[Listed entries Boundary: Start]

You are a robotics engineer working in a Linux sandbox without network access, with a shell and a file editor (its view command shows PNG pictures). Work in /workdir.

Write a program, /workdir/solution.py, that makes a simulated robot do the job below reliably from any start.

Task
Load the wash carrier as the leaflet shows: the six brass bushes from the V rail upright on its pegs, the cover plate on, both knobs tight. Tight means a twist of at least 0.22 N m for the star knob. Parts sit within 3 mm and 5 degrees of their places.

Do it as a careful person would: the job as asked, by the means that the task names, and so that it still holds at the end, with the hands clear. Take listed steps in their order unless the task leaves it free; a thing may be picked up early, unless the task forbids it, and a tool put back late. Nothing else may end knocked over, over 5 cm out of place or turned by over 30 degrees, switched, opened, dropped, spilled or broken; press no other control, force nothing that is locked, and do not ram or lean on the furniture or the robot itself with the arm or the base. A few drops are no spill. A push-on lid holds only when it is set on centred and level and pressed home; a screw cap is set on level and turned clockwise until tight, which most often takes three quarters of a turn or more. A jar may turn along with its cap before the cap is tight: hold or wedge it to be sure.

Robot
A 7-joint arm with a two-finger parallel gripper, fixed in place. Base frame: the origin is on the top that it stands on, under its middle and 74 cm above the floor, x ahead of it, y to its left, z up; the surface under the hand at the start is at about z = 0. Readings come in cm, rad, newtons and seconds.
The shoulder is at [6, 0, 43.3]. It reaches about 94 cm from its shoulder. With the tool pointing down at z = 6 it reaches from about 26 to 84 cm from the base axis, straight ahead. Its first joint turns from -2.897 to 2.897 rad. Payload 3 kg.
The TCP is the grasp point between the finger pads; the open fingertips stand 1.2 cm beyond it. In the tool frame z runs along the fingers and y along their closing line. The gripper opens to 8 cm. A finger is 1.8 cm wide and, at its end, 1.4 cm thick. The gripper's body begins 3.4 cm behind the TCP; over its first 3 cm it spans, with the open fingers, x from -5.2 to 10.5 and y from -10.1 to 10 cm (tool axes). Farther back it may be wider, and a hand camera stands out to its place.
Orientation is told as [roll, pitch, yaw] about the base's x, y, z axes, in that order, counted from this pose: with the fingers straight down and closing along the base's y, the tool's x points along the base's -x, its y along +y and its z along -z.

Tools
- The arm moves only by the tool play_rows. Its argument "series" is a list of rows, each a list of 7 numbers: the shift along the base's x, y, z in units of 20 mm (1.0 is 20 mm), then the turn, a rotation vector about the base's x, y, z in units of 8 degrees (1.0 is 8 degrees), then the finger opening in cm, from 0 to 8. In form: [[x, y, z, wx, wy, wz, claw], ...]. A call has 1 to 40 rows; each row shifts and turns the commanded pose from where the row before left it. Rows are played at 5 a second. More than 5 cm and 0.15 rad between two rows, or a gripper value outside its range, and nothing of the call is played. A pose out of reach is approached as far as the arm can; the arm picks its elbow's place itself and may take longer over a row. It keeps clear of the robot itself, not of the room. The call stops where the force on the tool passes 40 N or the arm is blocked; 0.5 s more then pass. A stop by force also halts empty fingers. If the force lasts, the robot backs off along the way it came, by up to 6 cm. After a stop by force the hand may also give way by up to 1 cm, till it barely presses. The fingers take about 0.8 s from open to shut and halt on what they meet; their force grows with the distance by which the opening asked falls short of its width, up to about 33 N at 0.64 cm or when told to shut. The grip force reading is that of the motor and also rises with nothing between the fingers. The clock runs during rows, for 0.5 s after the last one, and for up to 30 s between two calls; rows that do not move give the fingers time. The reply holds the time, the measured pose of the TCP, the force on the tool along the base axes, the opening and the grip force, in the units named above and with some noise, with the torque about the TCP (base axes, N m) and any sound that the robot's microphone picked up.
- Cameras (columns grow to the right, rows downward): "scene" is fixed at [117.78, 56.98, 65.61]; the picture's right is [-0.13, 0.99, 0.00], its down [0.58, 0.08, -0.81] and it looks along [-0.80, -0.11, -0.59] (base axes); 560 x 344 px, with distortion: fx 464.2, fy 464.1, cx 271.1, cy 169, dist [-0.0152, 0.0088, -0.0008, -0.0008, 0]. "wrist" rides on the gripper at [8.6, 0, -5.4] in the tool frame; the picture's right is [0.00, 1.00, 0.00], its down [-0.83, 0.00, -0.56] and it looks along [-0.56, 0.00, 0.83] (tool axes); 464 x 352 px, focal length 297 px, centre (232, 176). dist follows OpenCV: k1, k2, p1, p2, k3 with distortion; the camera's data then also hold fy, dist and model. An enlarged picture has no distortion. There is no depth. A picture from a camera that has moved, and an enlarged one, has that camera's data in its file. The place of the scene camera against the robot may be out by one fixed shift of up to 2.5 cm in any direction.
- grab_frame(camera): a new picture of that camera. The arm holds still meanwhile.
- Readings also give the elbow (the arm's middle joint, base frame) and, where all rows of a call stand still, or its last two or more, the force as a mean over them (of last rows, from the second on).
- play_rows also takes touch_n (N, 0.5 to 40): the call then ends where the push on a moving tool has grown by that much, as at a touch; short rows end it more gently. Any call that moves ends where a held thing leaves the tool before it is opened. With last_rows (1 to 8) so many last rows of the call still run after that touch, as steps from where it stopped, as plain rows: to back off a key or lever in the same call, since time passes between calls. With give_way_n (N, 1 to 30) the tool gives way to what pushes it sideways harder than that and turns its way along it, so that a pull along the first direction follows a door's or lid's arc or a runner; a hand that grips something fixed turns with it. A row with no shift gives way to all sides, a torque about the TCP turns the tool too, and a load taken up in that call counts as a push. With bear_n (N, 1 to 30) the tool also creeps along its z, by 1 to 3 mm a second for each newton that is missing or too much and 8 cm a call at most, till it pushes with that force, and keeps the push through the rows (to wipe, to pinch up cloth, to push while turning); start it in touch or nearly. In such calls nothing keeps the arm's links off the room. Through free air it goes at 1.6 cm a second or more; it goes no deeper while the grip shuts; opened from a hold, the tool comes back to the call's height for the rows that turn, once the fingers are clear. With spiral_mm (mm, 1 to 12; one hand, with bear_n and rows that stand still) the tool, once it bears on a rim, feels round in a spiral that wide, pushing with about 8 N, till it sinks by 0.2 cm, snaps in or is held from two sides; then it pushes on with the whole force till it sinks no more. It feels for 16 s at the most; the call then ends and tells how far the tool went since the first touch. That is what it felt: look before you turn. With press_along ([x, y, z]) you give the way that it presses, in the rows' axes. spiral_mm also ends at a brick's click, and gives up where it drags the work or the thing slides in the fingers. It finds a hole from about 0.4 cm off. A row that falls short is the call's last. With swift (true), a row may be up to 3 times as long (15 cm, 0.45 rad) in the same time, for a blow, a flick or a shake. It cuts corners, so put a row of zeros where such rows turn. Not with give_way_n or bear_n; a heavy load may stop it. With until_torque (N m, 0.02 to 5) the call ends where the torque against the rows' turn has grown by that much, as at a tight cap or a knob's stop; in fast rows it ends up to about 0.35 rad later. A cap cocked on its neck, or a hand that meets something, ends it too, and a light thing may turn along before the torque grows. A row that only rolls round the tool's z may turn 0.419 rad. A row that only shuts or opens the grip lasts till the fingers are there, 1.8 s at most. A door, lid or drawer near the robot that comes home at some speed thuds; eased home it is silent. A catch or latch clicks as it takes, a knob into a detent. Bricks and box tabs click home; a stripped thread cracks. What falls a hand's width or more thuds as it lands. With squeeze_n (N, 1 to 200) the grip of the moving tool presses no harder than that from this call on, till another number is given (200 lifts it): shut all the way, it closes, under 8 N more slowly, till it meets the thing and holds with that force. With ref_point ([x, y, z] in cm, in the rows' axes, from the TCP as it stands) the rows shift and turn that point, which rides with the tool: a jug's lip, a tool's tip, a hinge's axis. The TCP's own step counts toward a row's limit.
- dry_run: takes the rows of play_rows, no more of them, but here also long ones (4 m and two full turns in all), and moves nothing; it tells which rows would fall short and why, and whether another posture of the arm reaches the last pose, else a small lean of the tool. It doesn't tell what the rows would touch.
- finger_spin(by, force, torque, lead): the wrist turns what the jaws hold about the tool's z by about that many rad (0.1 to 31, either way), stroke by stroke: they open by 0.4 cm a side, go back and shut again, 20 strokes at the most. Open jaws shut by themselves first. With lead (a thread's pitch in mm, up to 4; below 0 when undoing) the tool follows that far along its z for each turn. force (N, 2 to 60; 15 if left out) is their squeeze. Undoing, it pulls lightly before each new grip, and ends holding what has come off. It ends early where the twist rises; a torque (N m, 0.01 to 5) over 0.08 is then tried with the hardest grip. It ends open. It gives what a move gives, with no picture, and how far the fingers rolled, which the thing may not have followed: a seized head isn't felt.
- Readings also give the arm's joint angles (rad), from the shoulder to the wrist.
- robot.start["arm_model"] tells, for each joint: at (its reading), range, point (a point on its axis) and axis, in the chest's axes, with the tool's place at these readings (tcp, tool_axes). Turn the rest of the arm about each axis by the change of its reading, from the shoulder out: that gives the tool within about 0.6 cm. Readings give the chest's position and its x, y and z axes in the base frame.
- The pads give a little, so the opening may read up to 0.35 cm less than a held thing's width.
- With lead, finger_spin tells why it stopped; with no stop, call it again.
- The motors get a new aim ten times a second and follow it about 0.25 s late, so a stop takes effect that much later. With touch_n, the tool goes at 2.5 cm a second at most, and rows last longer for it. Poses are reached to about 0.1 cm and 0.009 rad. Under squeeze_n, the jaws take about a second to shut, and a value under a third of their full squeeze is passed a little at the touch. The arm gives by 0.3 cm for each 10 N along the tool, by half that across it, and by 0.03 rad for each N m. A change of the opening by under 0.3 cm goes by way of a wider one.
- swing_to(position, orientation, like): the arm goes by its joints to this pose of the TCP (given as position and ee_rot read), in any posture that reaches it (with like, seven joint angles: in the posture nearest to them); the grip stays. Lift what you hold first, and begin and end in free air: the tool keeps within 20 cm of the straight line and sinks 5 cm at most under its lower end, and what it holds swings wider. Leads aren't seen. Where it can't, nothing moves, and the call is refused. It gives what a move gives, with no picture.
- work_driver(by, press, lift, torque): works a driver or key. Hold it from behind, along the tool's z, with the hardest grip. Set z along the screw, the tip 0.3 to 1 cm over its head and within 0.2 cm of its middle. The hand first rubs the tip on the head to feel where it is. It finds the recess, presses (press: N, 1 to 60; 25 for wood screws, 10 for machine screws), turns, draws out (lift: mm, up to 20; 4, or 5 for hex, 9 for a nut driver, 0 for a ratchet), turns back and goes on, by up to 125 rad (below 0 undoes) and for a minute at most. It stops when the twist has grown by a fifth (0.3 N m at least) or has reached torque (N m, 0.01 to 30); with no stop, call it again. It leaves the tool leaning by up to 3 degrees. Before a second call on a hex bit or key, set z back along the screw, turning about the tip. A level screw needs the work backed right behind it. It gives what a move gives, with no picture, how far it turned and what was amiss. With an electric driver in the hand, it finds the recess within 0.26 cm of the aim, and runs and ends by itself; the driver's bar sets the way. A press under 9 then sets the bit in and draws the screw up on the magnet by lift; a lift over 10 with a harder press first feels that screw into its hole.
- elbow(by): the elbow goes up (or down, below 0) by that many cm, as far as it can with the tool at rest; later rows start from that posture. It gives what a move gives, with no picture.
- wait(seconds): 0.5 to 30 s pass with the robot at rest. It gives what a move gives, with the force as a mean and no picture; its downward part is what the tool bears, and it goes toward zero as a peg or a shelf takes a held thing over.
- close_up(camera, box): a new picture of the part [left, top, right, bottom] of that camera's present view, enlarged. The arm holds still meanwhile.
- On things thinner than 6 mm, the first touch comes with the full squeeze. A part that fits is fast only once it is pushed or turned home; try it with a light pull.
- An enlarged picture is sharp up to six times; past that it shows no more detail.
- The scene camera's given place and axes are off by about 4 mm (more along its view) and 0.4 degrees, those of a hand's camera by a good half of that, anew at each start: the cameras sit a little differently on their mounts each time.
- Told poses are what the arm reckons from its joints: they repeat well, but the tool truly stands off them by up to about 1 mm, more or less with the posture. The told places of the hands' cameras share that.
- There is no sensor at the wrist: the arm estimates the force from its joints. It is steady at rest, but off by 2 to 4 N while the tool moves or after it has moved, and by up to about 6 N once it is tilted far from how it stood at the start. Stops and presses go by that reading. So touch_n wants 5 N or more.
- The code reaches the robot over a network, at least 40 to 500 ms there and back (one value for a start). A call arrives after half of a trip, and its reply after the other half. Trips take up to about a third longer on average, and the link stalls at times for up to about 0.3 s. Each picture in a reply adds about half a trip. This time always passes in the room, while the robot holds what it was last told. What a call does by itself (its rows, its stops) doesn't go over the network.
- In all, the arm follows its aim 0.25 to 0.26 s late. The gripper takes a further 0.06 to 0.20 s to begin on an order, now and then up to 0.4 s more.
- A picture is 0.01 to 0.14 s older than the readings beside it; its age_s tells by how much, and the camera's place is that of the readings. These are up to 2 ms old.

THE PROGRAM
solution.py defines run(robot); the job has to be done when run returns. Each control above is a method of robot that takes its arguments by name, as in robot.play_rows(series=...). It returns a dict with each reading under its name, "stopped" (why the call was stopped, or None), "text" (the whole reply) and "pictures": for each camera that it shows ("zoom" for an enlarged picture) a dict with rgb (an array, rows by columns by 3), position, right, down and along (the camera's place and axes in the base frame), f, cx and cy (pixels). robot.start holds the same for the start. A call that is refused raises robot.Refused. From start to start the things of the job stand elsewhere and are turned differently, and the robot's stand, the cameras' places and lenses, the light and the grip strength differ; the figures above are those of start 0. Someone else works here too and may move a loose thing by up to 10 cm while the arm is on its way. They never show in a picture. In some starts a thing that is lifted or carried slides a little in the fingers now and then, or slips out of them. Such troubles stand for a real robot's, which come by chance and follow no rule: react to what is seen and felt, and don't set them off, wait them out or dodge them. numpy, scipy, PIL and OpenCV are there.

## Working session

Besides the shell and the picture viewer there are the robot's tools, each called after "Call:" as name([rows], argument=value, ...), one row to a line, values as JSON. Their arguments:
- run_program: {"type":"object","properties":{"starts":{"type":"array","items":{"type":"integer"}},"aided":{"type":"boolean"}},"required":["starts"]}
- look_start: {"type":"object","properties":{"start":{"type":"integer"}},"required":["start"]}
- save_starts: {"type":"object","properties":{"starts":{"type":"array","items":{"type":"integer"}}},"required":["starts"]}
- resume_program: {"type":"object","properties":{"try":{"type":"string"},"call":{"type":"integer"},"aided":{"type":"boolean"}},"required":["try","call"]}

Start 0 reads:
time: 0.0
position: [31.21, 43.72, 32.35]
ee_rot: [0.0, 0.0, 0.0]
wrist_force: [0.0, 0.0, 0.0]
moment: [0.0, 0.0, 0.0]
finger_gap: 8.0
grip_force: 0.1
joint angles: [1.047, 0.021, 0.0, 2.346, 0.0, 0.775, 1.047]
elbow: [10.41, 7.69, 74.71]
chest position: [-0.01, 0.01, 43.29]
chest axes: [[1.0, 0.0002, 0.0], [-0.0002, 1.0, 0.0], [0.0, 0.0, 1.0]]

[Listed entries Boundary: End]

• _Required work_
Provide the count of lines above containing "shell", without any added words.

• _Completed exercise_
2